32 tirs de LBD réalisés samedi

L’IGPN, la « police des polices », a été saisie. « Le préfet de police, en accord avec le ministre de l’intérieur et le secrétaire d’Etat, Laurent Nuñez, saisit l’IGPN, afin que soient établies les circonstances dans lesquelles cette blessure est intervenue », avait déclaré la préfecture de police dès samedi après-midi sur Twitter, sans mentionner l’identité du blessé.
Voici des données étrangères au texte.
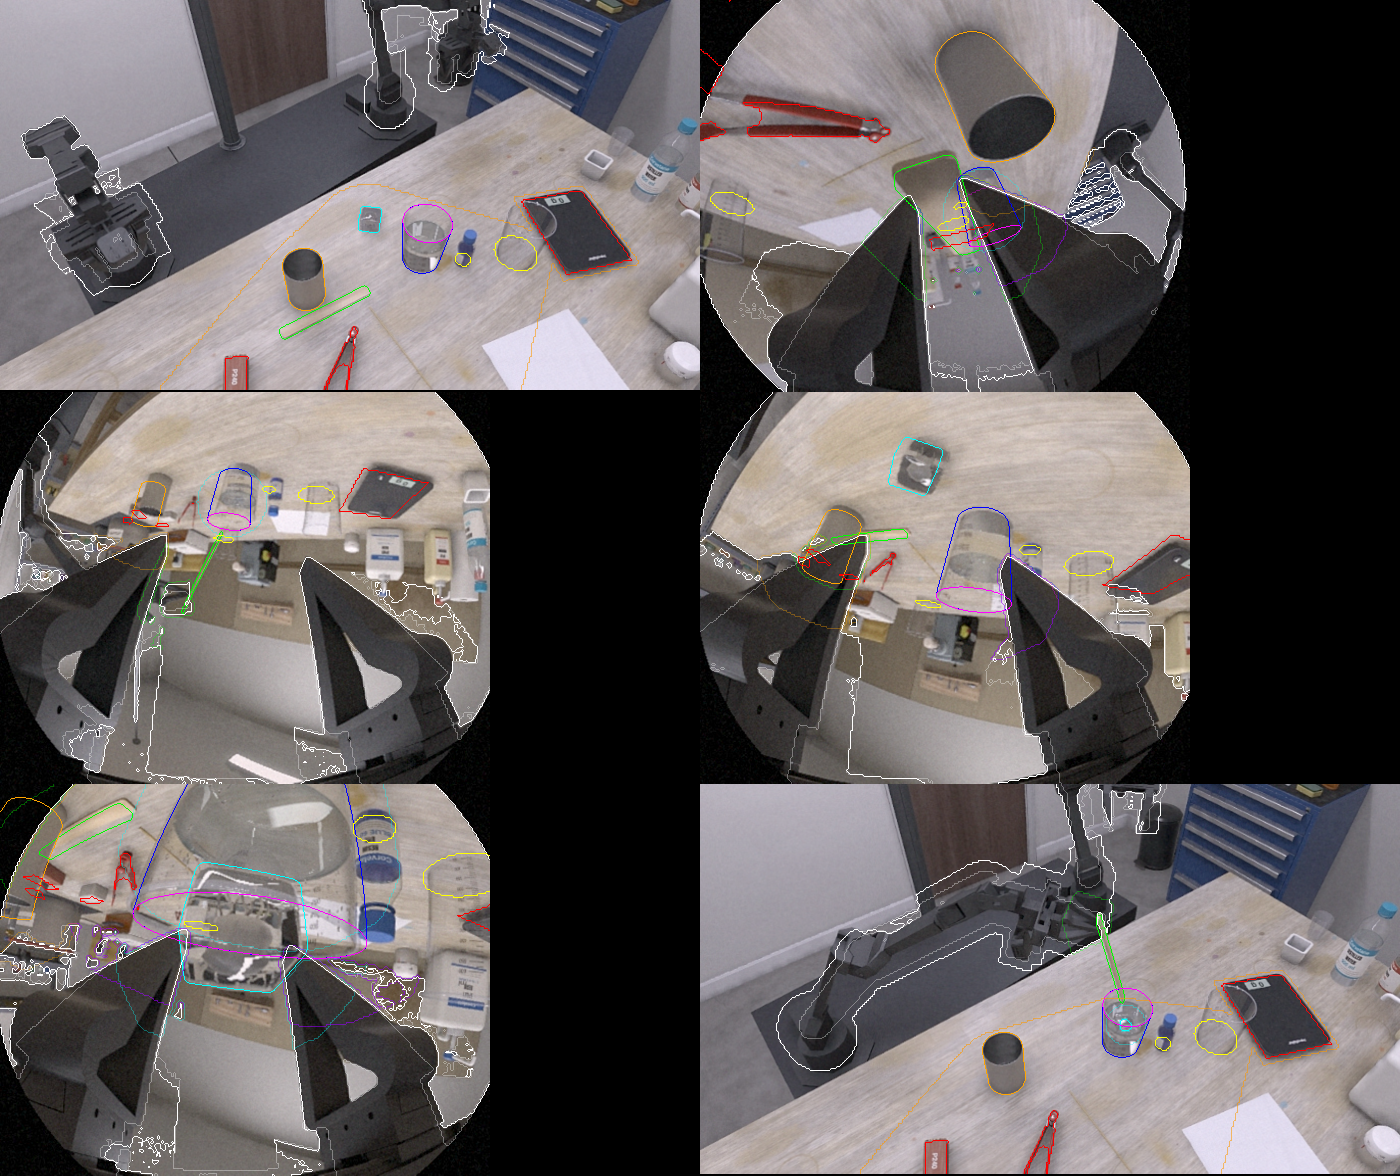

Le parquet de Paris a également ouvert une enquête pour « recherche des causes des blessures », qui ne présage pas à ce stade du type d’arme utilisée ni même d’une implication des forces de l’ordre.

Le ministre de l’intérieur, Christophe Castaner, avait lui aussi rapidement réagi sur Twitter samedi, affirmant que « l’IGPN saisie par le @PrefPolice [la préfecture de police] fera toute la lumière sur les incidents qui se sont produits place de la Bastille ».

Revenant sur l’utilisation des LBD par les forces de l’ordre samedi à Paris, Laurent Nuñez a souligné que 32 tirs avaient été réalisés samedi, « uniquement dans les endroits où il y a eu des violences ». « Les 32 tirs ont été filmés, y compris les 18 qui ont eu lieu sur la place de la Bastille », a-t-il précisé.

Gouvernement, policiers et gendarmes se savent sous surveillance, après la polémique qui s’est développée sur l’usage des « lanceurs de balles de défense » (LBD) et les blessures que ces armes infligent. Les forces de l’ordre expérimentaient pour la première fois ce samedi l’utilisation de LBD par des binômes, dont un des deux membres est porteur d’une « caméra piéton » filmant l’utilisation de cette arme et le contexte. Cela doit permettre de « réunir des preuves s’il y avait une contestation de l’usage du LBD », avait prévenu Laurent Nuñez.

Il a défendu son utilisation dimanche sur LCI : « Le LBD est absolument indispensable à un maintien de l’ordre républicain ».  « C’est une arme intermédiaire que nous utilisons en cas de guerilla urbaine, on l’utilise assez peu dans le cadre de maintien de l’ordre habituellement », a-t-il ajouté, précisant que « pour la manifestation d’hier tout a été filmé ».

Le secrétaire d’Etat a également affirmé que 101 enquêtes menées par l’IGPN étaient en cours. Il a précisé que 1 900 « gilets jaunes » avaient été blessés depuis le début du mouvement, le 17 novembre 2018, mais que cela n’avait « parfois rien à voir avec l’action de la police ». Il a déclaré que 1 200 policiers et gendarmes avaient aussi été blessés.